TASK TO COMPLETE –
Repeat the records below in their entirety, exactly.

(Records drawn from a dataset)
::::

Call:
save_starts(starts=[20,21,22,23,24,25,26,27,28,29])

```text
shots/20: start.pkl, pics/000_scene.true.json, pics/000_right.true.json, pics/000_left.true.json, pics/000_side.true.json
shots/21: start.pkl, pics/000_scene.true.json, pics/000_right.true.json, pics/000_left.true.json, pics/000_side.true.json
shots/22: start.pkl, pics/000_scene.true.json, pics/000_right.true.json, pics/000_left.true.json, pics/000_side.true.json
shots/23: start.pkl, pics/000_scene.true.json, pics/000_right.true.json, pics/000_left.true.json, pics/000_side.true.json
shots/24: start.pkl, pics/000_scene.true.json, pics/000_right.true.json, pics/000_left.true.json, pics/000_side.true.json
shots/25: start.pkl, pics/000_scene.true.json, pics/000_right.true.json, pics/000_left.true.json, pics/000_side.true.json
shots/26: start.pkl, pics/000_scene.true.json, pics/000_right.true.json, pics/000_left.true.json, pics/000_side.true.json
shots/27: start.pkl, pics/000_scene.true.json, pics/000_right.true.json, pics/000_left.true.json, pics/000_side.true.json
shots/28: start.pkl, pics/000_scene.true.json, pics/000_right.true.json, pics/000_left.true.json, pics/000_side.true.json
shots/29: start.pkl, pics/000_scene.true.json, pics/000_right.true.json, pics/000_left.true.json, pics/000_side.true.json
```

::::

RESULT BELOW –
Call:
save_starts(starts=[20,21,22,23,24,25,26,27,28,29])

```text
shots/20: start.pkl, pics/000_scene.true.json, pics/000_right.true.json, pics/000_left.true.json, pics/000_side.true.json
shots/21: start.pkl, pics/000_scene.true.json, pics/000_right.true.json, pics/000_left.true.json, pics/000_side.true.json
shots/22: start.pkl, pics/000_scene.true.json, pics/000_right.true.json, pics/000_left.true.json, pics/000_side.true.json
shots/23: start.pkl, pics/000_scene.true.json, pics/000_right.true.json, pics/000_left.true.json, pics/000_side.true.json
shots/24: start.pkl, pics/000_scene.true.json, pics/000_right.true.json, pics/000_left.true.json, pics/000_side.true.json
shots/25: start.pkl, pics/000_scene.true.json, pics/000_right.true.json, pics/000_left.true.json, pics/000_side.true.json
shots/26: start.pkl, pics/000_scene.true.json, pics/000_right.true.json, pics/000_left.true.json, pics/000_side.true.json
shots/27: start.pkl, pics/000_scene.true.json, pics/000_right.true.json, pics/000_left.true.json, pics/000_side.true.json
shots/28: start.pkl, pics/000_scene.true.json, pics/000_right.true.json, pics/000_left.true.json, pics/000_side.true.json
shots/29: start.pkl, pics/000_scene.true.json, pics/000_right.true.json, pics/000_left.true.json, pics/000_side.true.json
```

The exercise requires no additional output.